Поскольку подавляющее большинство белков синтезируется клеткой в ??небольших количествах, простое выделение этих белков с целью их исследования является практически невозможным. Технологии рекомбинантных ДНК решают этот вопрос. Ген, кодирующий данный белок, можно клонировать, встроить (например, в бактериальную плазмиду) и заставить бактериальную культуру производить этот белок. Выделение и очистка белка по культуре биохимическими методами уже не является принципиальной проблемой, несмотря на его большое количество. Одну из простейших схем экспрессии белка в E. сoli изображена на рис. 11.9. Понятно, что эукариотический ген не имеет смысла вводить в прокариотических клетку? прокариоты не имеют системы сплайсинга.
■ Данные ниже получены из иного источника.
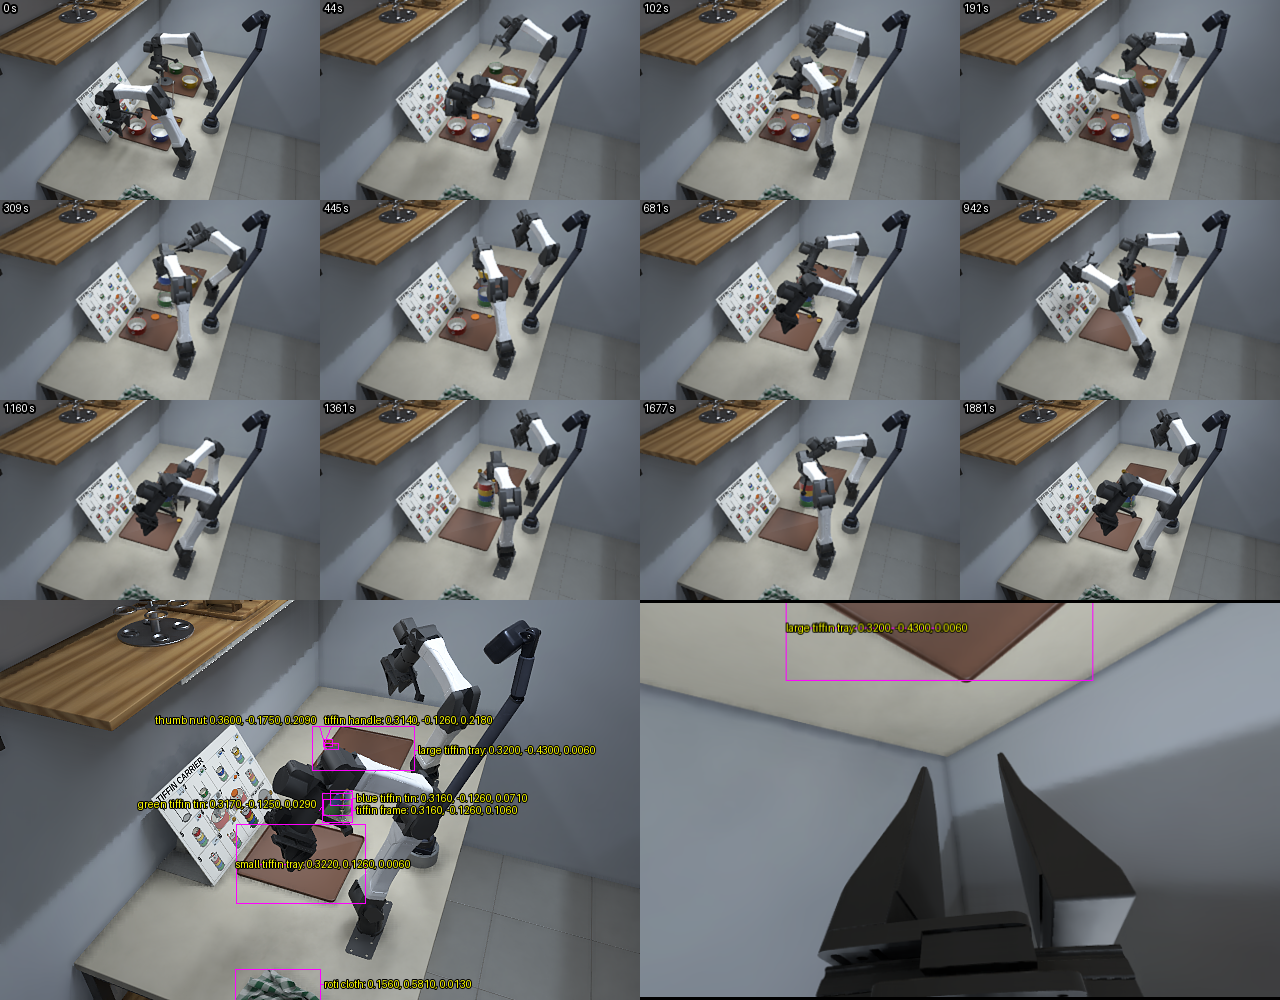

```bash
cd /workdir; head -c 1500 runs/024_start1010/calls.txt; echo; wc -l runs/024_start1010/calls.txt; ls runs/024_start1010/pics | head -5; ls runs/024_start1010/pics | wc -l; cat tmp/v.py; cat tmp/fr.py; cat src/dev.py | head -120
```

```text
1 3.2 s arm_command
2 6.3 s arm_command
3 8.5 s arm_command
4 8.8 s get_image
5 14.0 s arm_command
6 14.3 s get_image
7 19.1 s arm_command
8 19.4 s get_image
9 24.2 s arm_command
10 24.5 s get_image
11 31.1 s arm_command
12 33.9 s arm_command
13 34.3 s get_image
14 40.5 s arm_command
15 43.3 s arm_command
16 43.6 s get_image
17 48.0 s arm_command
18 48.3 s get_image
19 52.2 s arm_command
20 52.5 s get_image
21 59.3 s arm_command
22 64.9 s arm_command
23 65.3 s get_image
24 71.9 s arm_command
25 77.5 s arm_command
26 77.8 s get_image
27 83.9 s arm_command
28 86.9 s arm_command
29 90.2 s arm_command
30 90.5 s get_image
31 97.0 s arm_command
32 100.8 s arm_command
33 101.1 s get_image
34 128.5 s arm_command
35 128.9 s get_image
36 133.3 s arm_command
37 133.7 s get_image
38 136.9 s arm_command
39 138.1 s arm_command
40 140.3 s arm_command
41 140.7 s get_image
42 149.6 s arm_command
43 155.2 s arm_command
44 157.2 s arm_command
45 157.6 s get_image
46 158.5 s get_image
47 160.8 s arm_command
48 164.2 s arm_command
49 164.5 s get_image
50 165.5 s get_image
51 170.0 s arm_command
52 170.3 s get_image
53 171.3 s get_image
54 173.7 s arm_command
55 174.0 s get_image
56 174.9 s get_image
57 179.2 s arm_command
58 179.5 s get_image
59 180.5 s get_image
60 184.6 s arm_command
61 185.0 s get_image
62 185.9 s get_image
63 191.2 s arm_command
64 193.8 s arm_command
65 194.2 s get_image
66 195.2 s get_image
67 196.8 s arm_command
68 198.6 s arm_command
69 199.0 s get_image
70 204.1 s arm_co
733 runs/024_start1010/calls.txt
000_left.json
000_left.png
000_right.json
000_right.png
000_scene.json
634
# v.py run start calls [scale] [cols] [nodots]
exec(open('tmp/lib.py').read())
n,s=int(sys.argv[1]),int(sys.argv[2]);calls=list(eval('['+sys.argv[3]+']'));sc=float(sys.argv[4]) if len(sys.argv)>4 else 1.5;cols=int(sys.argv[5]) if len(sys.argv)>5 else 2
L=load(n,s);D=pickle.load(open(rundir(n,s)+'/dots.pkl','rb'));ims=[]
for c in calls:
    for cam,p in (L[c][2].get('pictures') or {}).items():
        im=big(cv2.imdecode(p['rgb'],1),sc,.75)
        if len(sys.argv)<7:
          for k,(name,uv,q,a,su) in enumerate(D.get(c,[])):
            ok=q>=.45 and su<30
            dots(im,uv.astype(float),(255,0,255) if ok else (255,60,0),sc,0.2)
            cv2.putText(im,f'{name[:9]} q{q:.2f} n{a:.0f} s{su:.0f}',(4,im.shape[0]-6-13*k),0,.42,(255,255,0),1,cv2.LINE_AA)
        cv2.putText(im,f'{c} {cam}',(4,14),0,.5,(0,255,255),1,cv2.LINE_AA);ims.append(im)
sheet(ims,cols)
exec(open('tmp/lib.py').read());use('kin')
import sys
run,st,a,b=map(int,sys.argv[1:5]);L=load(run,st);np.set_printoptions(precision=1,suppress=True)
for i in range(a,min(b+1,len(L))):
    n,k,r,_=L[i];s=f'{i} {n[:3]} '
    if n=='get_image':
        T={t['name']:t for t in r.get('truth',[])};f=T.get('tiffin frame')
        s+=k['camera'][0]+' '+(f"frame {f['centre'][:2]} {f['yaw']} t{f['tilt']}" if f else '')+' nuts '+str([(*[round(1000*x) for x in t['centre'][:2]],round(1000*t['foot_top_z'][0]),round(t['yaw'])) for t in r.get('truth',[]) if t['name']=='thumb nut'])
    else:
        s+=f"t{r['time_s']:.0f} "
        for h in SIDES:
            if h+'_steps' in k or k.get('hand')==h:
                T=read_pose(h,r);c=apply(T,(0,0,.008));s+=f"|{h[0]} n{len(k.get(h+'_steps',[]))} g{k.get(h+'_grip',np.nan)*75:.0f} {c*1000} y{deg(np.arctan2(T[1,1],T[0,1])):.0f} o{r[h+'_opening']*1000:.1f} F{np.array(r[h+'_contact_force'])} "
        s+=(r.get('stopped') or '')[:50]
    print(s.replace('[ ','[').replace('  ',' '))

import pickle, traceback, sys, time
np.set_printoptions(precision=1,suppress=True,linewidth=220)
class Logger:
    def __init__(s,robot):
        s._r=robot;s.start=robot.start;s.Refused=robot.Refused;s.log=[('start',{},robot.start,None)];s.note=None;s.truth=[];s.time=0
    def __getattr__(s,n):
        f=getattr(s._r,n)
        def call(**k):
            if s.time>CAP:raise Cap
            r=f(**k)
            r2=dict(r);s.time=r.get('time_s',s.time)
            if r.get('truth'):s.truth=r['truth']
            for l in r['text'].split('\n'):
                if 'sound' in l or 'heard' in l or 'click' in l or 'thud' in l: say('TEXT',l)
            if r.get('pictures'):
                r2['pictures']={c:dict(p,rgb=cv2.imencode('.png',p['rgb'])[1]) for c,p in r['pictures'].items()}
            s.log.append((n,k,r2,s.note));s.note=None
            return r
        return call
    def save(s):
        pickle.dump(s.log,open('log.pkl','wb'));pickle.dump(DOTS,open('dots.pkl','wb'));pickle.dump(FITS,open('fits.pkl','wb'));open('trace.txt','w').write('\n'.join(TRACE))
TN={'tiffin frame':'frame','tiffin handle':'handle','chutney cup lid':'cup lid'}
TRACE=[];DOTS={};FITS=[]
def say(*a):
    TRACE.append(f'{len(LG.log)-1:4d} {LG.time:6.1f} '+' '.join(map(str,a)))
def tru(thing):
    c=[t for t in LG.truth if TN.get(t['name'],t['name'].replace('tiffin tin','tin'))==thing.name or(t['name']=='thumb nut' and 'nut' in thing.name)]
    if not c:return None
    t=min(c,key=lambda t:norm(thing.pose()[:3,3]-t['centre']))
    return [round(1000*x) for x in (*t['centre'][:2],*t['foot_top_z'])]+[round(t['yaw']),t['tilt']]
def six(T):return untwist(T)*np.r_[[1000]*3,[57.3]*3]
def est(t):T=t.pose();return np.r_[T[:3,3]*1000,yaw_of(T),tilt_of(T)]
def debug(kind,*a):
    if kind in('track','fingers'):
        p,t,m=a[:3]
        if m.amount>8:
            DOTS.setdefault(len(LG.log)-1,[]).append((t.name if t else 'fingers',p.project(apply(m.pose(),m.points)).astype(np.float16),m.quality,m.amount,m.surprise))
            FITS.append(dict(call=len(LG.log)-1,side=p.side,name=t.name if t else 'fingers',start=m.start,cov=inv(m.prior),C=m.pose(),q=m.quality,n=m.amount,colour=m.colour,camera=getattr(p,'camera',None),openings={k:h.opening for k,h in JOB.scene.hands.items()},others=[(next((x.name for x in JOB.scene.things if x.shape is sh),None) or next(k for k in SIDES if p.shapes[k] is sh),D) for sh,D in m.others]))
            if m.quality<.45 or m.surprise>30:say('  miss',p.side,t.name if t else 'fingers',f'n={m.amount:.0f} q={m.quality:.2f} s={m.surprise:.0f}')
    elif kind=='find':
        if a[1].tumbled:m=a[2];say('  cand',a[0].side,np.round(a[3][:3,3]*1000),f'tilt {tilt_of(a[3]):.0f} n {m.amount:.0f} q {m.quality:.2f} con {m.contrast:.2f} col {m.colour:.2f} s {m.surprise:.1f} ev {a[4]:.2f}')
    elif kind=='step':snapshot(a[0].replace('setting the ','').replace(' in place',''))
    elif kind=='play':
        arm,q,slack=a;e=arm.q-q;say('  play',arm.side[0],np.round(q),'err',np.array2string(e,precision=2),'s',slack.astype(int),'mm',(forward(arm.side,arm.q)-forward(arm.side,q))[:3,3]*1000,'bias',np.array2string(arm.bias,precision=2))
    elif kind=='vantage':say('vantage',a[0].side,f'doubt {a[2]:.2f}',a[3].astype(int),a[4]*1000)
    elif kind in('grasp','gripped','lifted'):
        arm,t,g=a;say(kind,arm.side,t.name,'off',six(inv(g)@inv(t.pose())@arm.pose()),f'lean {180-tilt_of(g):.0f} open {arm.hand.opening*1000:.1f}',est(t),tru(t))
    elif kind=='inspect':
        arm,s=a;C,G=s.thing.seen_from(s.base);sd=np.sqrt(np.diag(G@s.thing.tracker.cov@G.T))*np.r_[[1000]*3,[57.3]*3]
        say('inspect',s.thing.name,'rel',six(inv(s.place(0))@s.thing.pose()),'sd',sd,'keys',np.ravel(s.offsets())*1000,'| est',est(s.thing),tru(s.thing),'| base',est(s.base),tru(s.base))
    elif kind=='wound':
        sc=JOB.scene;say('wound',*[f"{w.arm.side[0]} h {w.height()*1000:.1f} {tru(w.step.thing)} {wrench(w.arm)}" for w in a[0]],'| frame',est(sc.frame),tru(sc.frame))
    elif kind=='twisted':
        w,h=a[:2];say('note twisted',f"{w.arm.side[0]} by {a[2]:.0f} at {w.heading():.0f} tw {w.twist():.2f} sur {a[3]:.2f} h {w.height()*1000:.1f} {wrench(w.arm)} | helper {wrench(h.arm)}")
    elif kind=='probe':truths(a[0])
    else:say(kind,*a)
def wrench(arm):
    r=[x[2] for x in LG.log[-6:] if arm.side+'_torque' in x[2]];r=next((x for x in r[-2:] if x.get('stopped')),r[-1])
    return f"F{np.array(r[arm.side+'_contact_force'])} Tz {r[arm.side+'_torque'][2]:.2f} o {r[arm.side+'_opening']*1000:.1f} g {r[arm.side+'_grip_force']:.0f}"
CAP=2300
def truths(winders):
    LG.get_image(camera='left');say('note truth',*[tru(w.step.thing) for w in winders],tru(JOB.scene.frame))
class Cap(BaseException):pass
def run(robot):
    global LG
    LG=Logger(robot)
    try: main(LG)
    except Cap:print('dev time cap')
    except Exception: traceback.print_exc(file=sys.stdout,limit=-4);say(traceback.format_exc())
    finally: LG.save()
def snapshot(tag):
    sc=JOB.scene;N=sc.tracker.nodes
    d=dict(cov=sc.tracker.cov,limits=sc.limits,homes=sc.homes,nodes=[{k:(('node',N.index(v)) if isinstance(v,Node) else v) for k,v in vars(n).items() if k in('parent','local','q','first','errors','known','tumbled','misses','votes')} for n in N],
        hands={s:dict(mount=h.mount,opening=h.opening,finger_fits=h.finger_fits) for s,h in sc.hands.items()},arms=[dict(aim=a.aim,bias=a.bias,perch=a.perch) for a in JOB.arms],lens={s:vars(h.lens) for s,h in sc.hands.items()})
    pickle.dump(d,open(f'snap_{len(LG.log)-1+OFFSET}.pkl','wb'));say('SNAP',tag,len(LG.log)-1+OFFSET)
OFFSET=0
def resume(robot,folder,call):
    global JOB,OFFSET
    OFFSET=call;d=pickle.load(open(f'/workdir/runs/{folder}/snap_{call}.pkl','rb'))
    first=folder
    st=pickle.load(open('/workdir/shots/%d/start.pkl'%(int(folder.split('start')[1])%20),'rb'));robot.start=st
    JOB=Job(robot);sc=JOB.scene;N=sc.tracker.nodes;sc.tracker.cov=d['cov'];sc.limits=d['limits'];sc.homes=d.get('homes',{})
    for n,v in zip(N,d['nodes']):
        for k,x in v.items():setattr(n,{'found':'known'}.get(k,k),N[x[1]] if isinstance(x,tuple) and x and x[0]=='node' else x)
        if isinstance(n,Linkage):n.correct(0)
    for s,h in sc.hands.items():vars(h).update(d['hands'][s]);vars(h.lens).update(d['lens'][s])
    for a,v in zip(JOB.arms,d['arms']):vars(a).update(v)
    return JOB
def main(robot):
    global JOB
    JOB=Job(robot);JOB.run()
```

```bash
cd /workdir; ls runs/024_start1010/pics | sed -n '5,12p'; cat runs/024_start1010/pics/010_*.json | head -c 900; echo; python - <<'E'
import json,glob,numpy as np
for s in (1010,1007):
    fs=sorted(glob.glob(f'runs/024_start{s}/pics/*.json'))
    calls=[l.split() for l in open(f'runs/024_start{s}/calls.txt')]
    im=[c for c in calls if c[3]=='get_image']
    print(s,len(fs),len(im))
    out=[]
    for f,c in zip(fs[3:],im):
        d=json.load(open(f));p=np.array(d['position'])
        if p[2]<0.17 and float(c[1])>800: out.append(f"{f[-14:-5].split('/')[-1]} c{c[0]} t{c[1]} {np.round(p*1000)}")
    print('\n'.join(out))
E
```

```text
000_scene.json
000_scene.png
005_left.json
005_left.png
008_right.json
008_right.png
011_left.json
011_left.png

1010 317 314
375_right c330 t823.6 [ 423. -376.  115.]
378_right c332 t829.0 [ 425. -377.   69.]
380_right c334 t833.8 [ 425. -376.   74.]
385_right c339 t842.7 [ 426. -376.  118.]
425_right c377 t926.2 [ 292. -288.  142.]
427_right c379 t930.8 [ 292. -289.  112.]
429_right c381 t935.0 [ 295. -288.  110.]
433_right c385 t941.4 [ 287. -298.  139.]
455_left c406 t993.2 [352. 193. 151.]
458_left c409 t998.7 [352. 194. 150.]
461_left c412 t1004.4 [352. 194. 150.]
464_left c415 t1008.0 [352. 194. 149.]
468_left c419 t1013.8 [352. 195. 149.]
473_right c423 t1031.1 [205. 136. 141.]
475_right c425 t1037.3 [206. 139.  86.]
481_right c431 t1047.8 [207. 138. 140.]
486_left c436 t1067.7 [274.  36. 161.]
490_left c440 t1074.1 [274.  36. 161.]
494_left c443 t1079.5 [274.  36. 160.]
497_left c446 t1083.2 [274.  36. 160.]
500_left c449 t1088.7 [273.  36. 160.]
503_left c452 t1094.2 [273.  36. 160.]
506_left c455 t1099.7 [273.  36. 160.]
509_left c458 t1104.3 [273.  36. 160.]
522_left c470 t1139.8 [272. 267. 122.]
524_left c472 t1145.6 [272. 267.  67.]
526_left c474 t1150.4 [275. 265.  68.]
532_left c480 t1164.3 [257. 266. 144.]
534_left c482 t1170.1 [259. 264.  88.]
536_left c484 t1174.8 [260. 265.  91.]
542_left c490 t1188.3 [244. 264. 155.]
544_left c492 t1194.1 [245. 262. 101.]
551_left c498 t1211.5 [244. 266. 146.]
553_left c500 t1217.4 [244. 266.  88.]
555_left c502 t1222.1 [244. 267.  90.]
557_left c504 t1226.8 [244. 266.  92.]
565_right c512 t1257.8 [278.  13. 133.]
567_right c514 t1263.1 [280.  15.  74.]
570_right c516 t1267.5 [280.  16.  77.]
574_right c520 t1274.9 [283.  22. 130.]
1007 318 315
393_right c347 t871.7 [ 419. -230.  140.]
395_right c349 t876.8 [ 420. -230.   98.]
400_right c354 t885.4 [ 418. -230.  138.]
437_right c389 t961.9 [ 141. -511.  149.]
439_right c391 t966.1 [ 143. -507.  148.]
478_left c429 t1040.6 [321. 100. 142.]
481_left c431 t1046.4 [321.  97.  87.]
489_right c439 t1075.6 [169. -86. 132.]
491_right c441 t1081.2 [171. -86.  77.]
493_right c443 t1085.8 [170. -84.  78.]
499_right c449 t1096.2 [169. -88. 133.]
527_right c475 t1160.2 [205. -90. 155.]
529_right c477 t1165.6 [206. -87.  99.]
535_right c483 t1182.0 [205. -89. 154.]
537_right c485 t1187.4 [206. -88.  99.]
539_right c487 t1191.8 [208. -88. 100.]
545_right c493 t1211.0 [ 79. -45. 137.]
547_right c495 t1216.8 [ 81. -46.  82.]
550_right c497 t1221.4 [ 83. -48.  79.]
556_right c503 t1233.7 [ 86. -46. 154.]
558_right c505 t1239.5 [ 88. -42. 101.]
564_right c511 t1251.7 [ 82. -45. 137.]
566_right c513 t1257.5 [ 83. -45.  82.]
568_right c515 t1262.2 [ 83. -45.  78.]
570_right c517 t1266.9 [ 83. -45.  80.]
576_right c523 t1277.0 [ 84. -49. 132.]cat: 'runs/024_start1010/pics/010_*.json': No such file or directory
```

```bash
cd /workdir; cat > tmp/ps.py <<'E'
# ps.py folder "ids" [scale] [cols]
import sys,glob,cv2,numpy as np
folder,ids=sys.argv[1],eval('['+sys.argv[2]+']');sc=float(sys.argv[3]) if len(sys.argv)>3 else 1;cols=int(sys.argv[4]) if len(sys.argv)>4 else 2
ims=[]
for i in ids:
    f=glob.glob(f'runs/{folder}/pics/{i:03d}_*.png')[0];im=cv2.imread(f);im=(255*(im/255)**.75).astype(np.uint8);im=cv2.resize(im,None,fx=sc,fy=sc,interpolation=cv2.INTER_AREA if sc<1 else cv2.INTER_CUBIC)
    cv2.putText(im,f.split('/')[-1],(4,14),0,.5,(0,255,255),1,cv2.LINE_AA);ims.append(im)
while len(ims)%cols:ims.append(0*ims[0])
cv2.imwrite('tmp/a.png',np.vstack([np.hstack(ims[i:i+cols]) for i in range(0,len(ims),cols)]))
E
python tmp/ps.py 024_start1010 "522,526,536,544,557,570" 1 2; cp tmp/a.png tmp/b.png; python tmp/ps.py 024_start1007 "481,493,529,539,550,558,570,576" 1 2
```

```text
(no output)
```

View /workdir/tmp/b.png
Поэтому берут только кодируя часть гена, которую можно получить из библиотеки клонов кДНК. Используя подходящую рестриктазы и лигазы, нужную кДНК встраивают в плазмиду рядом с промотором? например, лактозного оперона (см. раздел 5). Осуществляют трансформацию рекомбинантной плазмиды в бактериальные клетки, в бактериальной культуры добавляют синтетический индуктор lac-оперона IPTG. Промотор активируется, и осуществляется транскрипция гена и трансляция белка.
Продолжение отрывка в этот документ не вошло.